Mark Harries is the most recent addition to the set-up, having joined the firm in 2016 from Aberdeen Asset Management where he was head of multi-manager. He was introduced to Lansdown by an “old friend” and echoes Bousfield’s sentiment on the culture, saying a “real passion” of his, having skin in the game, is essential.

“If you are trying to encourage investors in, you need to put your money alongside them,” he adds. “That is the way it should be.”

Harries explains how in his previous guise at Aberdeen he was responsible for more than £15bn of assets and often struggled to offer the type of bespoke client service Ravenscroft holds dear.

“I had 44 different mandates at Aberdeen and the problem is you get very disconnected from the end client. When I first met with Mark we went around the corner to the pub and there were three or four clients in there,” he says. “The client is absolutely at the heart of everything Ravenscroft does.”

Bumping into clients in the pub on a small island like Guernsey is all well and good, but how does the firm plan to deliver the same level of service across the length and breadth of the UK?

“The dynamic doesn’t change,” Harries says. “The key thing for me is we build up a relatively small number of strategic partnerships, we work very closely with them and service will be at the forefront of what we do.”

Crucial to this will be building solid relationships with IFAs. “I won’t be meeting people in Waitrose in Hull, for instance,” adds Bousfield, “but we want to build relationships with IFAs and intermediaries so they understand everything they own and can work with us.”

Ravenscroft runs four offshore global funds comprising three multi-manager portfolios – the Huntress Diverse Income, Huntress Balanced and Huntress Growth – and one high-conviction direct equities portfolio holding 25-30 stocks, the Huntress Global Blue Chip Fund.

In July, it launched the Balanced and Global Blue Chip funds in the UK to mirror their offshore equivalents.
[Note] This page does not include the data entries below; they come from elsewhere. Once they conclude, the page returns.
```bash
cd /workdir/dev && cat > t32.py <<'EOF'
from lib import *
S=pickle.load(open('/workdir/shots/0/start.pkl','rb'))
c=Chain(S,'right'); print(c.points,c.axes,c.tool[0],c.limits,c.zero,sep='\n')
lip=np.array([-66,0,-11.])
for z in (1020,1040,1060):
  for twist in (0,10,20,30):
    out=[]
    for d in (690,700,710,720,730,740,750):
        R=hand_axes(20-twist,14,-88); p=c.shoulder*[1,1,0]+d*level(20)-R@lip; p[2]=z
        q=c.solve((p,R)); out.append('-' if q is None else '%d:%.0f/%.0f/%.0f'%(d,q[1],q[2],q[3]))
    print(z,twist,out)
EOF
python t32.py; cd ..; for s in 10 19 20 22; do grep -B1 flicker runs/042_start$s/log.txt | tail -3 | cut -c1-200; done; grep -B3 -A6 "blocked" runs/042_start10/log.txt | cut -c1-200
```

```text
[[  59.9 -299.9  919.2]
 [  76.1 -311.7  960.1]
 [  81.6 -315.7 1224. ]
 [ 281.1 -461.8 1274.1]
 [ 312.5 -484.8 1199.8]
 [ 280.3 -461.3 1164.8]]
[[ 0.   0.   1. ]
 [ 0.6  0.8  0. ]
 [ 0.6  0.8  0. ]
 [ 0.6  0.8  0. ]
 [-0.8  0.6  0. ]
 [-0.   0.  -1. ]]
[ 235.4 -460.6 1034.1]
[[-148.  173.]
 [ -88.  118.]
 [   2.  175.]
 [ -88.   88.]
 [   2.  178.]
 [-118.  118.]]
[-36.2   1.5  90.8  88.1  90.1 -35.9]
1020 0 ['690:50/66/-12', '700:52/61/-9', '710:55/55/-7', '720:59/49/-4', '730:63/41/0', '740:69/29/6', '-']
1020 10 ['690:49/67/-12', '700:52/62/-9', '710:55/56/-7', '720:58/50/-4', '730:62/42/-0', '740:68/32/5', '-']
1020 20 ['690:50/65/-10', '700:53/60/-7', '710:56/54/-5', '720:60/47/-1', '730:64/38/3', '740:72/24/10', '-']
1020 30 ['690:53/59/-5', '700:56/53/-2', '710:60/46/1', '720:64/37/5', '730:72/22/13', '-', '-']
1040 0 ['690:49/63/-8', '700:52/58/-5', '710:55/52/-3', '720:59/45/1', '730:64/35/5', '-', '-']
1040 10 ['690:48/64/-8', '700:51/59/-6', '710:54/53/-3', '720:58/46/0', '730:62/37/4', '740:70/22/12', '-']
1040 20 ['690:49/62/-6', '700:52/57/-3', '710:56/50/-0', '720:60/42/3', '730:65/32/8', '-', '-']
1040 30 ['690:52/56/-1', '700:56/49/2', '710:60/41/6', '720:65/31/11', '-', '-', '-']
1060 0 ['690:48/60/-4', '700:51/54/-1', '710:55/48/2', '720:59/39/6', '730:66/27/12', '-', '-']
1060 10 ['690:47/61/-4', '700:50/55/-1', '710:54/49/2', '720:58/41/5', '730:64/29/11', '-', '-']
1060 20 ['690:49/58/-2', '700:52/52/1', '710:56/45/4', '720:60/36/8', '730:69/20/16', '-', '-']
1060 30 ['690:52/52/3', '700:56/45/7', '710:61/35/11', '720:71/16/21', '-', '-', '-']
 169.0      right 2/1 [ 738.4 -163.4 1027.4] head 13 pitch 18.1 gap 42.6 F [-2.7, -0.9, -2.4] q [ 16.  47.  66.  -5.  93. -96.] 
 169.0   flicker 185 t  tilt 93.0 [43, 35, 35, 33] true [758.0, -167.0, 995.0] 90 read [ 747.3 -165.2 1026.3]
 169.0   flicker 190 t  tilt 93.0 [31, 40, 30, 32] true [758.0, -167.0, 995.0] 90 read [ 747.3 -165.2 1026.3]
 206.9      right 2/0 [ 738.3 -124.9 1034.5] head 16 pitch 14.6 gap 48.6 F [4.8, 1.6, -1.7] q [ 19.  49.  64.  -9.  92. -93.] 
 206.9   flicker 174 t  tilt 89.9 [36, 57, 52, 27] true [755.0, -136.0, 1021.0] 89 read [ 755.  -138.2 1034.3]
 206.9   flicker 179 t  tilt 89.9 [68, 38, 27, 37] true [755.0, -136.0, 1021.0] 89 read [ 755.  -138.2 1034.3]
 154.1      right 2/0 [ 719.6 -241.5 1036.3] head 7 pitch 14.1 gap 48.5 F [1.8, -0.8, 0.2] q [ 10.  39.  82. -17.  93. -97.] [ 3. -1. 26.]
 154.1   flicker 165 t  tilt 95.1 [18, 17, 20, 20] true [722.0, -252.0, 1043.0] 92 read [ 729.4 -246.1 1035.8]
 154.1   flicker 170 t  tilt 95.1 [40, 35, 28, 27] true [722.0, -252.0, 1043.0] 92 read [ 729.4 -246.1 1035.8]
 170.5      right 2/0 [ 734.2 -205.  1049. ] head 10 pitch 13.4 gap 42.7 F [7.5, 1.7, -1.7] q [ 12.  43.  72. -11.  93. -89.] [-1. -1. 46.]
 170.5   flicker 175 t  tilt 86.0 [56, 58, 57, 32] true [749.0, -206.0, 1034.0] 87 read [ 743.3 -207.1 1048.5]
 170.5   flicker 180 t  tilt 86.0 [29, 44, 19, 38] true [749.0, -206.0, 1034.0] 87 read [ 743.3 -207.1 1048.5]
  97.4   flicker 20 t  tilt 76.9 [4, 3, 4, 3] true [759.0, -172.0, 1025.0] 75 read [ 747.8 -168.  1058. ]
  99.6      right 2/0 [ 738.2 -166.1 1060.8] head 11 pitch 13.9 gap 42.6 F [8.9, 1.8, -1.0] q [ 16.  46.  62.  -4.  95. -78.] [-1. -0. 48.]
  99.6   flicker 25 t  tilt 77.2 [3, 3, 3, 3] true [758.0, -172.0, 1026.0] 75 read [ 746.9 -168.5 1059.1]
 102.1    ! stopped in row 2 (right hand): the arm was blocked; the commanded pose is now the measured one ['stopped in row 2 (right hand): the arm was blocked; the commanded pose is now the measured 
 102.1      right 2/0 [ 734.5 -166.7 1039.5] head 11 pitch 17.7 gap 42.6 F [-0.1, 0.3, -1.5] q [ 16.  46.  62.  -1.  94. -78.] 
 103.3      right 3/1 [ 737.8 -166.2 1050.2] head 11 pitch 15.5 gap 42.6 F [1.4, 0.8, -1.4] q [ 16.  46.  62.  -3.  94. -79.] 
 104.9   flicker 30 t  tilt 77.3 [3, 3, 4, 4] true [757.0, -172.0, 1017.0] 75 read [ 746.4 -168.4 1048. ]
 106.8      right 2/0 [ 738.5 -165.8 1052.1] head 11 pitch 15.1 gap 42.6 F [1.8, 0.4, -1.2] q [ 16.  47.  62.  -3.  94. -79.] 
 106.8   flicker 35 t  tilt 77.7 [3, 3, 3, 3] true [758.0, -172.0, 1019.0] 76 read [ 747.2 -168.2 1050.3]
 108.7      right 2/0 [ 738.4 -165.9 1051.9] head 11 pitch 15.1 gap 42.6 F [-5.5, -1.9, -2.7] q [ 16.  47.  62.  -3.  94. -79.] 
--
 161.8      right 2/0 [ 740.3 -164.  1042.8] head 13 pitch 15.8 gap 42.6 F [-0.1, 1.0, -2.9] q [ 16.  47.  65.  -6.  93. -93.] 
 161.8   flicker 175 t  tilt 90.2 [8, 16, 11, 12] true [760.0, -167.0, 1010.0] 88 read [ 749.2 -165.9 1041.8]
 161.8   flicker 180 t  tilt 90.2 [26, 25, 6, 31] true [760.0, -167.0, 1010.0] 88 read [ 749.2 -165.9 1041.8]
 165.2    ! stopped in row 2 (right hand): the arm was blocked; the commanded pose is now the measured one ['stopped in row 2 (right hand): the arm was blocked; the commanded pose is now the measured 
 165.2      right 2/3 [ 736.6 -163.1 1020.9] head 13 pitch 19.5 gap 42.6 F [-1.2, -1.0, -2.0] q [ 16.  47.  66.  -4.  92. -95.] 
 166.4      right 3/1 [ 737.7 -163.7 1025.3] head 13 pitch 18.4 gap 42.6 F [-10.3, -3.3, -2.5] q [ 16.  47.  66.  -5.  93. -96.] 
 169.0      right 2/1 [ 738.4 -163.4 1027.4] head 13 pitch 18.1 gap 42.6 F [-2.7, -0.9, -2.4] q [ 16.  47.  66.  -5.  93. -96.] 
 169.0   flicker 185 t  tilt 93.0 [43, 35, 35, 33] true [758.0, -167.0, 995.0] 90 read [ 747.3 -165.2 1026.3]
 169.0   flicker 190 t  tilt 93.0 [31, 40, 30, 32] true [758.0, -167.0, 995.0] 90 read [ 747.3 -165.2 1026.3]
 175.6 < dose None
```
According to FE data, the offshore version of the former has delivered 53.5% over five years while the latter, launched in 2014, has produced 49% over three years.

The Blue Chip Fund currently holds 26 of what Ravenscroft terms “shopping trolley” stocks. These are companies such as L’Oréal, Johnson & Johnson, Microsoft and Novartis: big blue-chip companies that pay out dividends. The thinking, Bousfield says, is that these firms will stand to benefit from the emerging consumer over the decades to come.

“The real-world numbers are significant,” notes Harries, pointing to the three billion people anticipated to move out of poverty in the developing markets during the next 20 years, and the fact that the global population is set to grow 25% by 2050.

“That will have a massive impact on companies producing low-ticket items that have strong pricing power, advertising spend and customer loyalty like Procter & Gamble.”